Martin Luther certainly faced the same criticisms as the other reformers. The main difference, however, was that German princes shielded Luther from any potential punitive measures from the Catholic Church itself. For example, Prince Frederick III ensured that en route to the Diet of Worms that nothing would befall Luther, when this would be when other reformers might be imprisoned and tried for heresy. While he would be found guilty of heresy and a warrant for his arrest issued, Frederick III whisked him away to Wartburg Castle under the prince’s protection. He would eventually be free to return to Wittenburg when another more hereteical group came and made his critiques of the Catholic Church seem tame.
John Calvin was similarly protected by his connections in Strausbourg, which grew to be a sort of refuge for reformers, and subsequently in Geneva where he would famously (and controversially) stay and implement his ideas. Ulrich Zwingli’s Swiss Reformation was a beneificary of conflicts between Franch and the papal states at the later stages of the War of the League of Cambrai.

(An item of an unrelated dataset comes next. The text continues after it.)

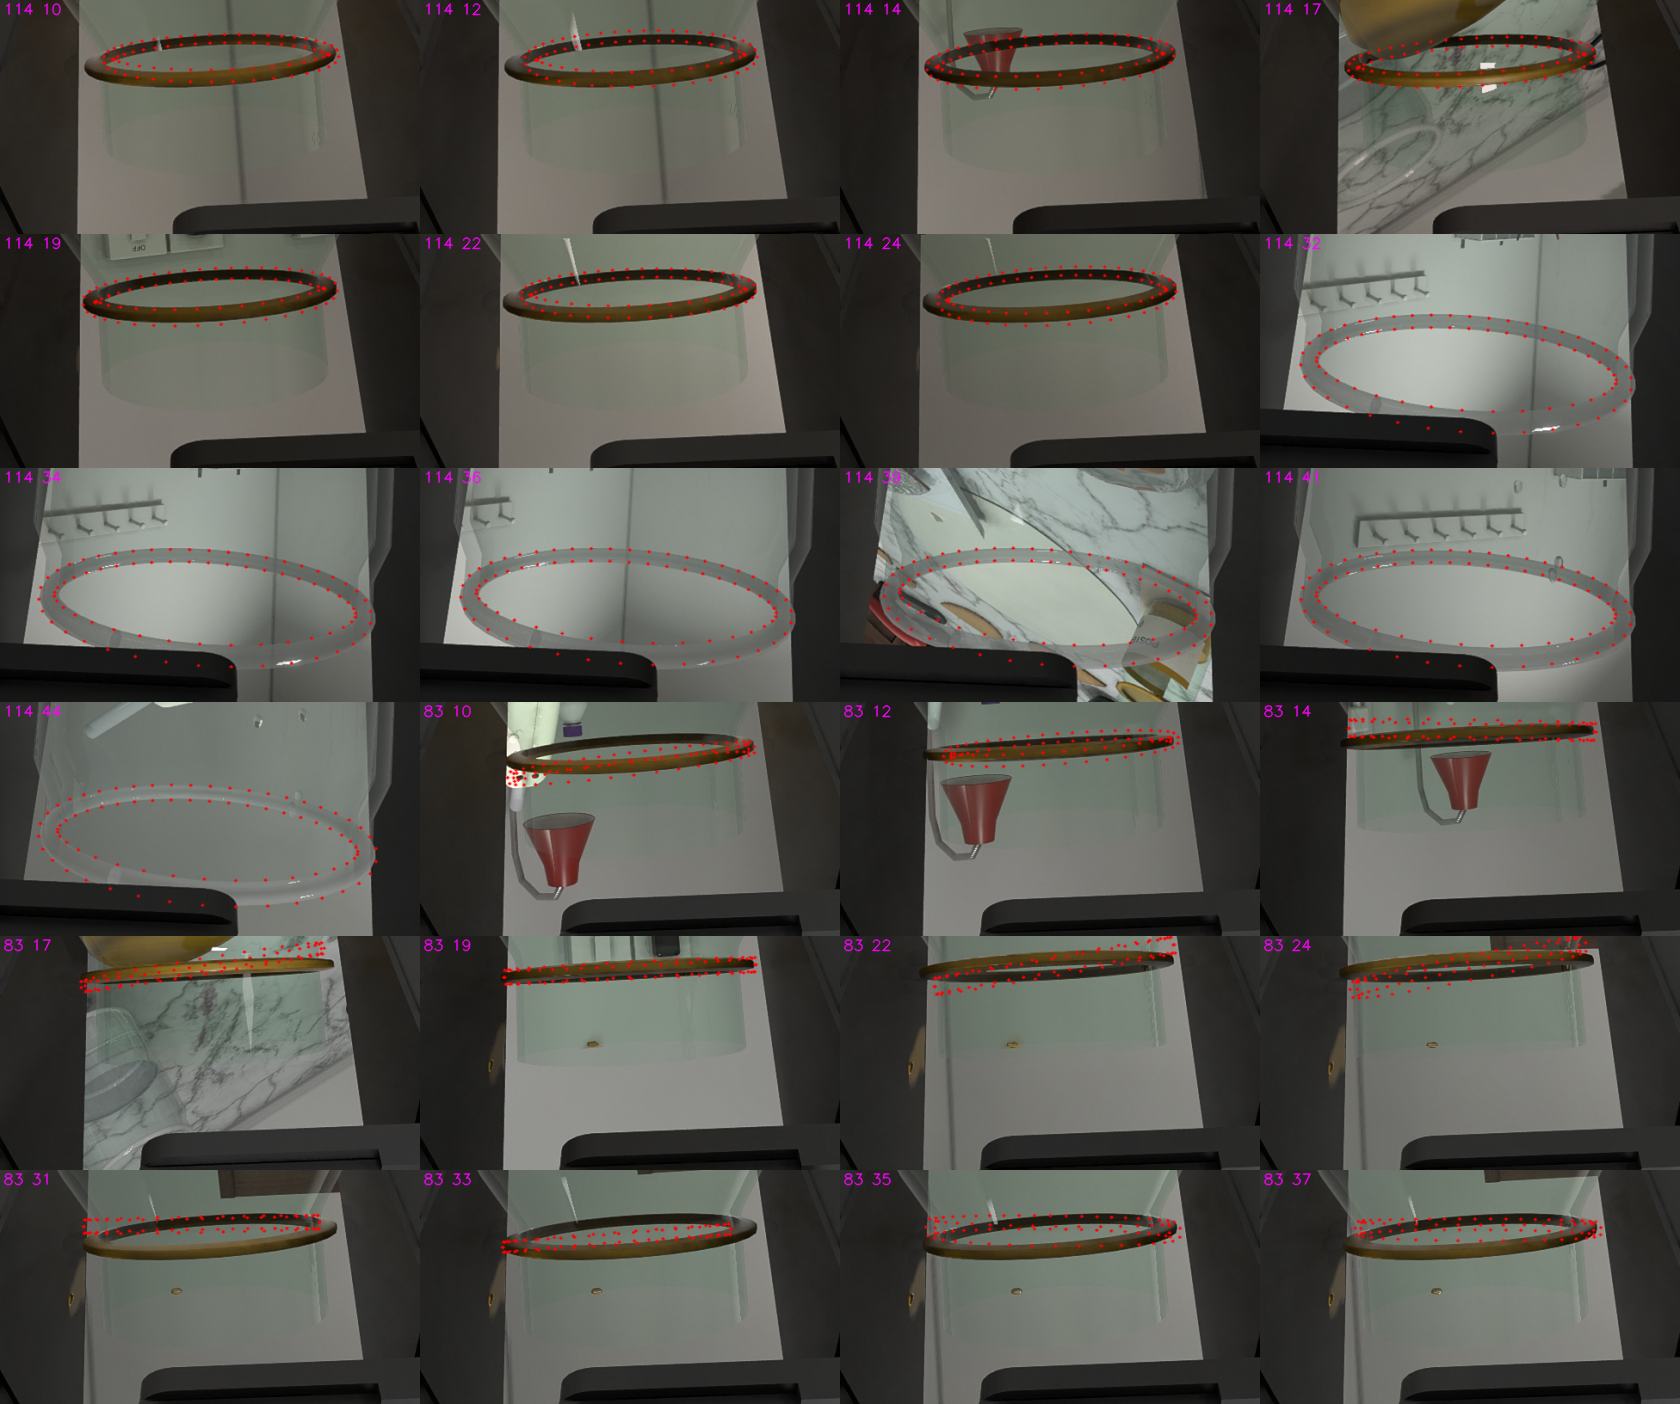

Most famously, the English Reformation was initiated by none other than Henry the VIII himself, who had the political power to oppose the papacy, at a time when many other European political powers were similarly beginning to break with the Holy Roman Empire. Some would argue that it was the popularity of Reformation ideas spreading throughout Britain that preceded Henry VIII’s own reforms. However, on the question of what allowed it to survive earlier years of persecution was that political figures and officials were themselves growing interested in backing Protestants instead of Catholics. Had Mary I been the one confronted with an emerging Protestantism before Henry made it more official via the Church of England, it may have gone the way of the earlier reformers and there would have been a more succesful return/preservation of Catholicism as with Spain.